National Lawyer’s Guild Endorses End to Cannabis Prohibition

The National Lawyer’s Guild has released a new report declaring their support for cannabis legalizatNLGLogoBlack-001ion, and denouncing government tactics used to enforce prohibition – including those in law enforcement and private prison industries who are profiting from the war on marijuana. The report, titled “High Crimes: Strategies to Further Marijuana Legalization Initiatives”, makes several suggestions including supporting states’ rights to regulate cannabis use, reclassifying pot for medical research, and challenging world drug treaties.

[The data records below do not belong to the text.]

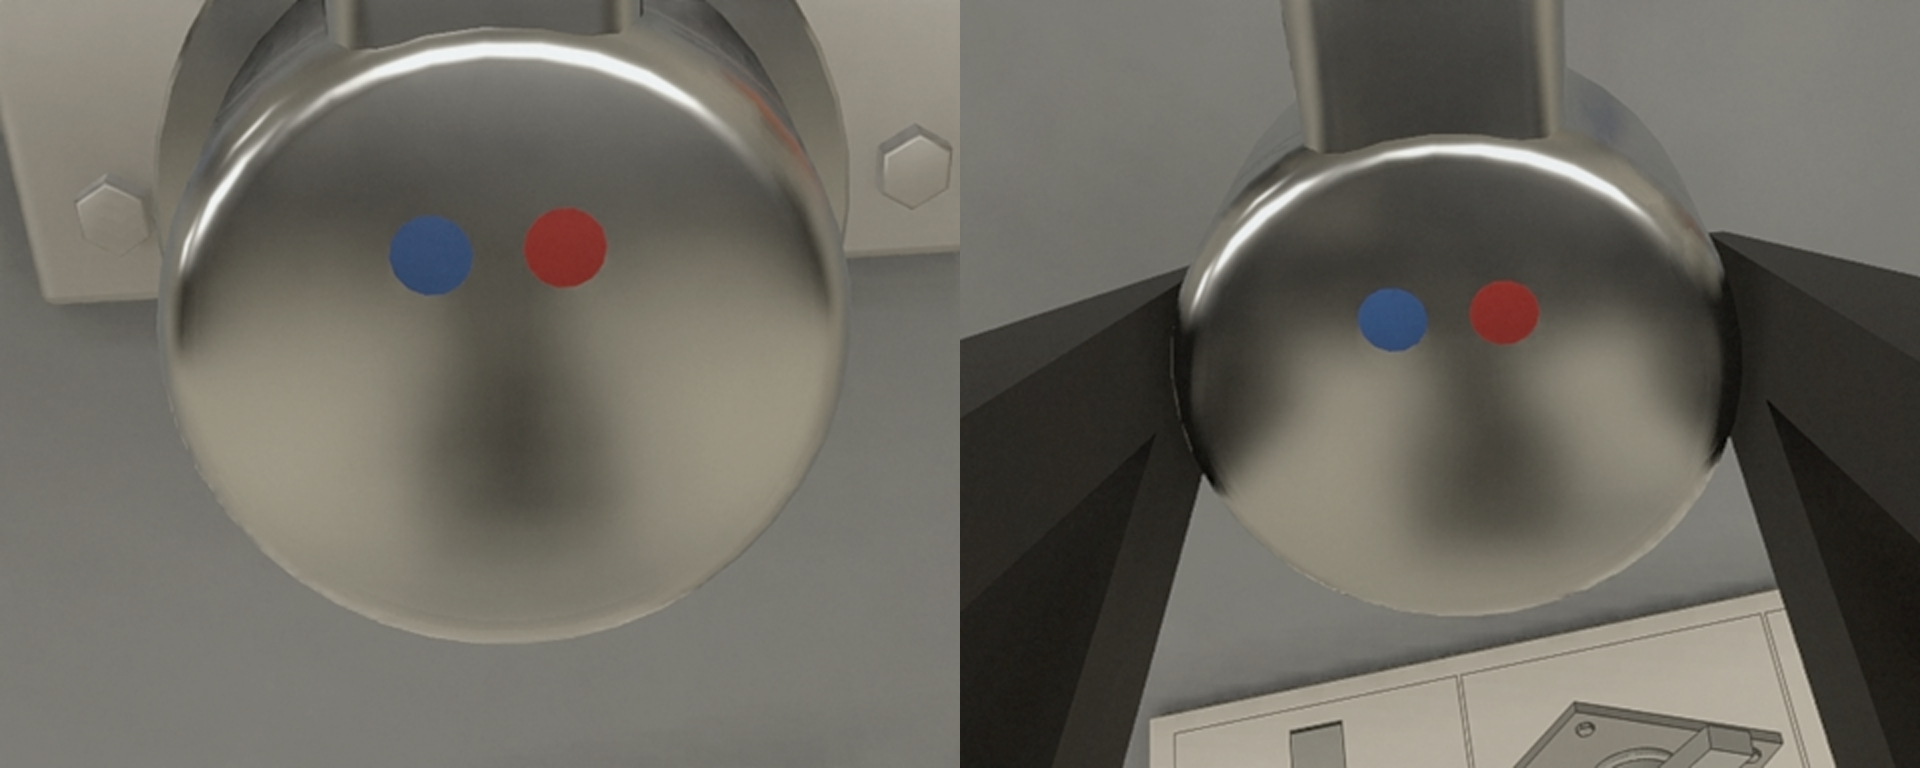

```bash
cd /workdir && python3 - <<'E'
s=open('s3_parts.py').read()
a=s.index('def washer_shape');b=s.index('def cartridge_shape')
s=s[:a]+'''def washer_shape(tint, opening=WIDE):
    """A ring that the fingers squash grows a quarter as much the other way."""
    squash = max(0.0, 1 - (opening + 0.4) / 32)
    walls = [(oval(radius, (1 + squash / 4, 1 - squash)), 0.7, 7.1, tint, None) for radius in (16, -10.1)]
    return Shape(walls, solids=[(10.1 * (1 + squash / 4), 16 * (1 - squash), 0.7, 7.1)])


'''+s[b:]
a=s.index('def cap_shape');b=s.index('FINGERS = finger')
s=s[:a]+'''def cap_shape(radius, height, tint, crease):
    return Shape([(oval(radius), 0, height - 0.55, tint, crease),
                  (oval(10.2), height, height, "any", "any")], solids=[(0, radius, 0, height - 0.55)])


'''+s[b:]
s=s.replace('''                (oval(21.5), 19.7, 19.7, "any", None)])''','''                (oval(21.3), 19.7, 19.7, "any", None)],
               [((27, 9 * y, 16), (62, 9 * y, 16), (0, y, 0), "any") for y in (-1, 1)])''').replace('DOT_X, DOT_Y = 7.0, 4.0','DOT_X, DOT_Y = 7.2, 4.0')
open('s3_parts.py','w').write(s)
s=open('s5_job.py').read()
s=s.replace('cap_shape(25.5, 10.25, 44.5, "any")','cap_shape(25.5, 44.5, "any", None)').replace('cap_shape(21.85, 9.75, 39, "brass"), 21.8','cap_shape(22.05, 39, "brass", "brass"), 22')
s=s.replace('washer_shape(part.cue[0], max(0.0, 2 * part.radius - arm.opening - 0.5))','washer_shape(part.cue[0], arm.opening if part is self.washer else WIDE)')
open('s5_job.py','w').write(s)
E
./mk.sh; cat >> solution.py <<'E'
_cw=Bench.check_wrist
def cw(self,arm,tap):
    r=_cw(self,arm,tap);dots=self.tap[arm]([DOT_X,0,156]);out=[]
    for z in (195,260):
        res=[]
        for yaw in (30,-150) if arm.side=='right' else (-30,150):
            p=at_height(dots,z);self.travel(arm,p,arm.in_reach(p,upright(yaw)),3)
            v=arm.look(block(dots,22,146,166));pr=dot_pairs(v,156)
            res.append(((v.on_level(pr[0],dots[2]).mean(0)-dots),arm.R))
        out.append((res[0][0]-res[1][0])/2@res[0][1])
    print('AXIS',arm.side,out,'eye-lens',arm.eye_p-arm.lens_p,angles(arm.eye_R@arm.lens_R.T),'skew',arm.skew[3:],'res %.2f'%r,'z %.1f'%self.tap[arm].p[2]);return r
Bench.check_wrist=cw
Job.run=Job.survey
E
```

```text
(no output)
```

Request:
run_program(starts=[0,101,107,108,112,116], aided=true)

The report’s “Summary of Recommendations” is listed below:

Summary of Recommendations

 

1. Reframe drug use as a social and public health issue and not a criminal justice problem. Research shows that punitive criminal justice drug policies do not decrease drug use. Legalization advocates should therefore push for harm-reduction strategies to address healthrelated drug problems and work to increase government funding for treatment and education.

 

2. Revisit drug treaties to challenge the punitive international drug policy framework. The US government has cited international drug treaties to justify its challenges to state-level marijuana legalization. These conventions should instead be amended to reflect the current shift toward decriminalization in the United States, Europe, Australia, and Latin America.

 

3. Reclassify marijuana from its current status as a Schedule I substance. Mounting scientific and anecdotal evidence supports the therapeutic benefits of marijuana, yet the US government continues to insist that cannabis is a dangerous drug with no proven medical applications. Rescheduling cannabis would allow for expanded medical research and use under international law.

 

4. Support the right of states to legalize medical and/or recreational marijuana for adult use without federal interference or sanctions. Advocates of medical and recreational adult use cannabis should continue to work on state legalization initiatives through referenda where possible and legislation where necessary. These efforts should be accompanied by support for federal marijuana bills currently under consideration.

 

5. End the practice of civil asset forfeiture by law enforcement agencies. Seizures made during drug arrests lead to skewed police priorities, unjust treatment of drug offenders, the militarization of US police departments, and increased police corruption. Interim solutions include reassigning seizure money to a general fund and making forfeiture laws require criminal convictions before enabling the government seizure of any property.

 

6. Connect legalization efforts to the abolishment of the for-profit prison industry, which benefits from growing levels of incarceration. These measures include repealing harsh mandatory minimum sentences, challenging exploitative prisoner work programs, and releasing nonviolent drug offenders into community alternatives to incarceration or on the basis of time served.

 

Ending cannabis prohibition offers multiple benefits. Legalization would transform the marijuana industry from a violent illicit market into a stable regulated one. It would significantly reduce infringements on civil liberties and lower arrest and incarceration rates. Changing marijuana’s criminal status would reduce current law enforcement costs and protect people from entering the criminal justice system. Finally, legalization would remove restrictions currently impeding the study of medical marijuana and allow more users to acquire treatment if necessary.

 

The time has come to replace the drug war rhetoric with sound economic, criminal justice, and public health policies. Studies show that higher drug use is strongly correlated to income inequality, and that socioeconomic disparities and differential access to social support networks tend to be better indicators of drug use than existing drug laws and policies. Consequently, the NLG encourages policy makers and advocates to recognize that harmful drug use must be understood within the context of broader social and economic factors.

According to their website, the National Laws Guild “was founded in 1937 as an association of progressive lawyers and jurists who believed that they had a major role to play in the reconstruction of legal values to emphasize human rights over property rights. The Guild is the oldest and most extensive network of public interest and human rights activists working within the legal system.”